Médico sanitarista é coordenador da Atenção Básica no SUS Campinas

O SUS que Queremos: É possível construí-lo?

A Crise Sanitária

Há uma crise sanitária no Brasil e no Mundo. Relatório recente (2008) da Organização Mundial da Saúde aponta nessa direção.

Esta crise tem origem na dificuldade que todos os países do mundo encontram para enfrentar um processo saúde- adoecimento complexo, real, associado a um falso adoecer criado pelo capitalismo. Explico: viver sem doenças ou sem a sensação dela foi transformada em uma mercadoria das mais rentáveis dos nossos tempos. Isto permite encarecimento, artificial na maior parte das vezes, dos equipamentos médicos-sanitários; da produção de fármacos, muitos desnecessários; da criação artificial de necessidades, como a do corpo perfeito; da transformação de fatos naturais da vida em “doenças”, justificando-se a produção de novos fármacos ou novas terapêuticas (qualquer tristeza transforma-se em depressão; qualquer falha sexual transforma-se em impotência etc); da redução da capacidade das pessoas em auto cuidar-se, tornando os dependentes crônicos de médicos e serviços de saúde.

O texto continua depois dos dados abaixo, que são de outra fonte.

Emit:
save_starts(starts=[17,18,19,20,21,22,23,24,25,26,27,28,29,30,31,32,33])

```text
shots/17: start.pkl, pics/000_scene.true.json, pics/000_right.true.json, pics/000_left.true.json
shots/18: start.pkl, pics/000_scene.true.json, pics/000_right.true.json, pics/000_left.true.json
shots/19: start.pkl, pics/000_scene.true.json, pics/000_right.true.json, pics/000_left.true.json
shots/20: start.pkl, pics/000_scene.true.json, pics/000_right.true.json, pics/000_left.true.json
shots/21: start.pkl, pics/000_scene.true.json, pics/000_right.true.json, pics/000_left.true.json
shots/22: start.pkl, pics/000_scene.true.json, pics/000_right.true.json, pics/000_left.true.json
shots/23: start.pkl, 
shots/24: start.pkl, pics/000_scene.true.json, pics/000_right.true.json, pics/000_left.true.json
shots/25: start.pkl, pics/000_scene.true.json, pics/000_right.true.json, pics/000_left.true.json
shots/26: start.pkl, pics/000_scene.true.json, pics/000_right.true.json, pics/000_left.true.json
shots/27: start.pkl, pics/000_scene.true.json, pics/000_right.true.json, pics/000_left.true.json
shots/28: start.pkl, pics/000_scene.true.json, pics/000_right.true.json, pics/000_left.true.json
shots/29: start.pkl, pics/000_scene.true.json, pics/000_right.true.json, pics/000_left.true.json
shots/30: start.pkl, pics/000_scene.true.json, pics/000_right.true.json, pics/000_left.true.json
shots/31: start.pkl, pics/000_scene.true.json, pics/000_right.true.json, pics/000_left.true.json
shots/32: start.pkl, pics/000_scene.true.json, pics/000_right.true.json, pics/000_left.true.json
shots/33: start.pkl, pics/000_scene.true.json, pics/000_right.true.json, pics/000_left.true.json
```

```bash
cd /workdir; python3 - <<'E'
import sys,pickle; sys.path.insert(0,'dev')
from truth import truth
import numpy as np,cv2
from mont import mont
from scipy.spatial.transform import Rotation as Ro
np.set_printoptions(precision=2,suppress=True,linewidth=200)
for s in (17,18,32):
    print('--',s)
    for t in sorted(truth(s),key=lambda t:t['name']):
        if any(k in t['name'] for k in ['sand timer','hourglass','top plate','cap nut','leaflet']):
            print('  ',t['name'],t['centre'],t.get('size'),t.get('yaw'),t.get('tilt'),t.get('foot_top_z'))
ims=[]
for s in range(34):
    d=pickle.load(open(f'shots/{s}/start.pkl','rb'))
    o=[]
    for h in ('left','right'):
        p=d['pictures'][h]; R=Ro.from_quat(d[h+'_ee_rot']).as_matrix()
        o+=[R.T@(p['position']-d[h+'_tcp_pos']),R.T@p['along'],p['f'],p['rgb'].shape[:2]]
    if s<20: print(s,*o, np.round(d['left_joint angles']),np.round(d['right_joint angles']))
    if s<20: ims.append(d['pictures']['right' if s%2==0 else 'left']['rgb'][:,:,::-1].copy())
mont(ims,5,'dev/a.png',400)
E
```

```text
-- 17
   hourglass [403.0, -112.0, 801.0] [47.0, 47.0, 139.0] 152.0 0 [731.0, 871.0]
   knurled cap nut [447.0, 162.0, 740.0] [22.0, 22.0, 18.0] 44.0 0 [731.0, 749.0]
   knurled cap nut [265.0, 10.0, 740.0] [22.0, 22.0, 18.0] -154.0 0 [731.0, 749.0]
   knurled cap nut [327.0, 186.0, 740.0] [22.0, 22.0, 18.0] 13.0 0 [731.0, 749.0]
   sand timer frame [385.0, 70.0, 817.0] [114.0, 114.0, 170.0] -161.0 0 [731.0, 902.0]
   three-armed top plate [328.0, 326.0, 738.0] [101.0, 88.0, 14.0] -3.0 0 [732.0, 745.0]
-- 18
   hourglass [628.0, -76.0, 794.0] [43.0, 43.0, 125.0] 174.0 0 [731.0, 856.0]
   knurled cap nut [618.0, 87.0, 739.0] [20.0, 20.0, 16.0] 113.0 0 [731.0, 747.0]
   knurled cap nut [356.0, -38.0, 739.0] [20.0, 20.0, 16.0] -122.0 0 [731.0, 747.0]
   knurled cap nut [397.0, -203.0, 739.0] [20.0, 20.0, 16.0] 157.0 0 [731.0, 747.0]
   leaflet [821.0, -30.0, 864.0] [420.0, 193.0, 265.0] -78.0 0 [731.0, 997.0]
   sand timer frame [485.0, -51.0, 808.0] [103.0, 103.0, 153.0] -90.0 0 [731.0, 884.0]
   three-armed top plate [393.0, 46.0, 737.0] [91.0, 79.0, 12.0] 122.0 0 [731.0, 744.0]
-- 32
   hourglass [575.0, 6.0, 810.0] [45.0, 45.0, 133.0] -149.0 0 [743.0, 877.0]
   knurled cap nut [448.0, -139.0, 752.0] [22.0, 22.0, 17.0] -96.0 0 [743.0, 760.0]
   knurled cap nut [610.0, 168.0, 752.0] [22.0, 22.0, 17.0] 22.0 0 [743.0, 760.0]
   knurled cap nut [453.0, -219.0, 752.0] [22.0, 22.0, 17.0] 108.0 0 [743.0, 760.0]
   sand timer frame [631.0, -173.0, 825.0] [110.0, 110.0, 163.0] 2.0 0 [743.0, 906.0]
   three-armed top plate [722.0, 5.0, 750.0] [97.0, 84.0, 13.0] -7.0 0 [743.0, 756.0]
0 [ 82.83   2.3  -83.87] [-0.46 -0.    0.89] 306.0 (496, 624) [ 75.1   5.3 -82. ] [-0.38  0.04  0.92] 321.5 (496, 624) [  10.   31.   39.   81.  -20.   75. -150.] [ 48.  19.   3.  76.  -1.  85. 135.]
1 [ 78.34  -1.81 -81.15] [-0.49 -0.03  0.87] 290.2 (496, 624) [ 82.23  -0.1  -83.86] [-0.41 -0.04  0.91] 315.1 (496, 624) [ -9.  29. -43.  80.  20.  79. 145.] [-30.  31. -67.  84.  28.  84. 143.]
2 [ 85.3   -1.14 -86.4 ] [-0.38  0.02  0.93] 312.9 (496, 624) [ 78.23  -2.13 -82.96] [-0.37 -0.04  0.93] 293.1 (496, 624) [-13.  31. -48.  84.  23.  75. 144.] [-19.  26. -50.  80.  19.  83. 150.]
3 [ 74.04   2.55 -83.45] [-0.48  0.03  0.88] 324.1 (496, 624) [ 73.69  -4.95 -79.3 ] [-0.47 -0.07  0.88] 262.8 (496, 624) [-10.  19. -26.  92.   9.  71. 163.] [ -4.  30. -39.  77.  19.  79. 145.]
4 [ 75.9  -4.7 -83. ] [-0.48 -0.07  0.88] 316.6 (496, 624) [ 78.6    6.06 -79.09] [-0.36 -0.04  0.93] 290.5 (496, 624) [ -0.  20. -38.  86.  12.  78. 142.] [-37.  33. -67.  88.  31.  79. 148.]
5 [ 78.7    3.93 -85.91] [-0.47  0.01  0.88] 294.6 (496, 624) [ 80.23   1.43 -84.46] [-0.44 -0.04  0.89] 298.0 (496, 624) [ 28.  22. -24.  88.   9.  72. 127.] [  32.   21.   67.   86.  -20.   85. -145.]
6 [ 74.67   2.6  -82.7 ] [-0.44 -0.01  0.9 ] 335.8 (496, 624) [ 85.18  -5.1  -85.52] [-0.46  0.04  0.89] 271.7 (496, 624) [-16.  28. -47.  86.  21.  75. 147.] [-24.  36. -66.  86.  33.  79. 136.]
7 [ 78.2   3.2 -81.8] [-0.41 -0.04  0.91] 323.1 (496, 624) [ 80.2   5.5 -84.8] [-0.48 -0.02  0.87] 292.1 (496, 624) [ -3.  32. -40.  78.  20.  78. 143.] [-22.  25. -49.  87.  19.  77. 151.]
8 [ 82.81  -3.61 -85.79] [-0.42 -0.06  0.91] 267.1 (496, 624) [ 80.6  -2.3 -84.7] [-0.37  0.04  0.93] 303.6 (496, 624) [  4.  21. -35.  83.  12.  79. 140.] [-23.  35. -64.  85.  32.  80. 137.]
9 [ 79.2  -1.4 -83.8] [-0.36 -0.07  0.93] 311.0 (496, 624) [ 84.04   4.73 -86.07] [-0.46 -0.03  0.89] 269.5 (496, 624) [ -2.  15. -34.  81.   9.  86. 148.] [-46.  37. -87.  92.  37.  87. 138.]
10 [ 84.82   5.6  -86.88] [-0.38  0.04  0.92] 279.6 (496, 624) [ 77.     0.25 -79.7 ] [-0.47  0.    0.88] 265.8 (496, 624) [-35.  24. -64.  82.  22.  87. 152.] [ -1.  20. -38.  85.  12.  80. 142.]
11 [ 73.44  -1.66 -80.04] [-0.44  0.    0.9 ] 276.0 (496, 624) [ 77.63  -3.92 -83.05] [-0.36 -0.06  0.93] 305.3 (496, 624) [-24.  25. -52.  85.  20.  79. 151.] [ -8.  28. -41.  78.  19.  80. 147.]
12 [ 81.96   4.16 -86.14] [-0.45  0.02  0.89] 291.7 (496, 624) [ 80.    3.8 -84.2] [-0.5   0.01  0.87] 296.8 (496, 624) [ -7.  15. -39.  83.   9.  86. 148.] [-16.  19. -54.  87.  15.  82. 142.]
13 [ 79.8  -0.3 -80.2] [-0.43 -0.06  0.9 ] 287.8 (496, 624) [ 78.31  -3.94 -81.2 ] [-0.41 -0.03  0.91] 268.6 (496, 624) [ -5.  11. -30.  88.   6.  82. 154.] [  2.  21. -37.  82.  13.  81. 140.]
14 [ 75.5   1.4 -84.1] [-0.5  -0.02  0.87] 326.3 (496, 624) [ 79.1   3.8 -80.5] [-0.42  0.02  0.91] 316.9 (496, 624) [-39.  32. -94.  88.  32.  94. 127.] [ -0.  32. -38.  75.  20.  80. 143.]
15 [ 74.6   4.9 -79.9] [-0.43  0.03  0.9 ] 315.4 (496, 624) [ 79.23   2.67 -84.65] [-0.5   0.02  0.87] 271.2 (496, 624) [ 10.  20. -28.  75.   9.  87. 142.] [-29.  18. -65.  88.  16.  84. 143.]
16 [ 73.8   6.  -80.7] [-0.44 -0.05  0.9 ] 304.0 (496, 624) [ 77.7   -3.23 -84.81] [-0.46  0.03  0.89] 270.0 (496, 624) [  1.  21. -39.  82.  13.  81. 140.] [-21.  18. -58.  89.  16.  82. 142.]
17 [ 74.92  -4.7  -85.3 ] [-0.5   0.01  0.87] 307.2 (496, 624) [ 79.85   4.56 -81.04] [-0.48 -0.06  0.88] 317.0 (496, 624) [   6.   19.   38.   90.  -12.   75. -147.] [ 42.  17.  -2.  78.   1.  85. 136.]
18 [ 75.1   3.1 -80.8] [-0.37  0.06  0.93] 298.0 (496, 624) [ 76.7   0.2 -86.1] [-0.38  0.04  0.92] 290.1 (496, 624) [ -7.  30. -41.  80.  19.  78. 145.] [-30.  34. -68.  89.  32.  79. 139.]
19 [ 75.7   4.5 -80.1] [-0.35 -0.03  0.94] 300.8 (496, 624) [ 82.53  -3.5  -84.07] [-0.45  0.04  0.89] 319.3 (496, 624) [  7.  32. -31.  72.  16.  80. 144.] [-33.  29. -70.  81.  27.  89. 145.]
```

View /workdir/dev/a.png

Somem-se a isso as mudanças das condições ambientais e de trabalho, produtoras de cada vez mais adoecimentos; da própria mudança demográfica, com aumento de anos de vida mais dependentes de serviços de saúde; ampliação da violência e acidentes nas grandes cidades. O resultado da equação é a grande dificuldade de se dar conta de tamanha complexidade.

Se a gente não compreender isto, a única solução que proporemos é a de criação de mais e mais serviços para oferecer procedimentos médicos, não para gerar saúde, mas para aliviar de imediato, mas de maneira fugaz, os sintomas das pessoas.

Não é o que o SUS propõe. O SUS propõe, de maneira generosa, que olhemos para a saúde como fruto da sociabilidade, da cultura, da inserção no mercado de trabalho, das subjetividades em relação à vida e também das nossas fragilidades físicas, particularmente à medida que ficamos velhos.

Olhar para a saúde com esta concepção significa compreender que não pode ser mercadoria – o mercado não é capaz de provê-la com tal dimensão, pois isto exige solidariedade, buscar meios de proteger os vulneráveis, trabalho em equipe, tempo para ouvir e propor, junto com o usuário, a melhor solução para o seu problema. Exige construir com os usuários e trabalhadores as saídas para a crise que o capitalismo produziu.

Consolidar o SUS: remar contra a maré.

Além desta crise, se considerarmos que a institucionalização do SUS ocorre efetivamente nos anos 90 com a promulgação das Leis Orgânicas da Saúde, é fácil compreender as dificuldades e limites que viverá desde então.

Estes foram os anos de implantação, no Brasil, de políticas nas quais o Estado perde importância como gestor de políticas redistributivas e como instrumento de inclusão social. Se isto já vinha sendo parte do receituário mundial através do “Consenso de Washington” desde o final dos anos 70, chega posteriormente ao Brasil, após a promulgação de uma Constituição de cunho social democrata. Assim, as décadas de 90 e seguintes são anos nos quais se buscam transferir, também no campo da saúde, responsabilidades para a iniciativa privada e terceiro setor.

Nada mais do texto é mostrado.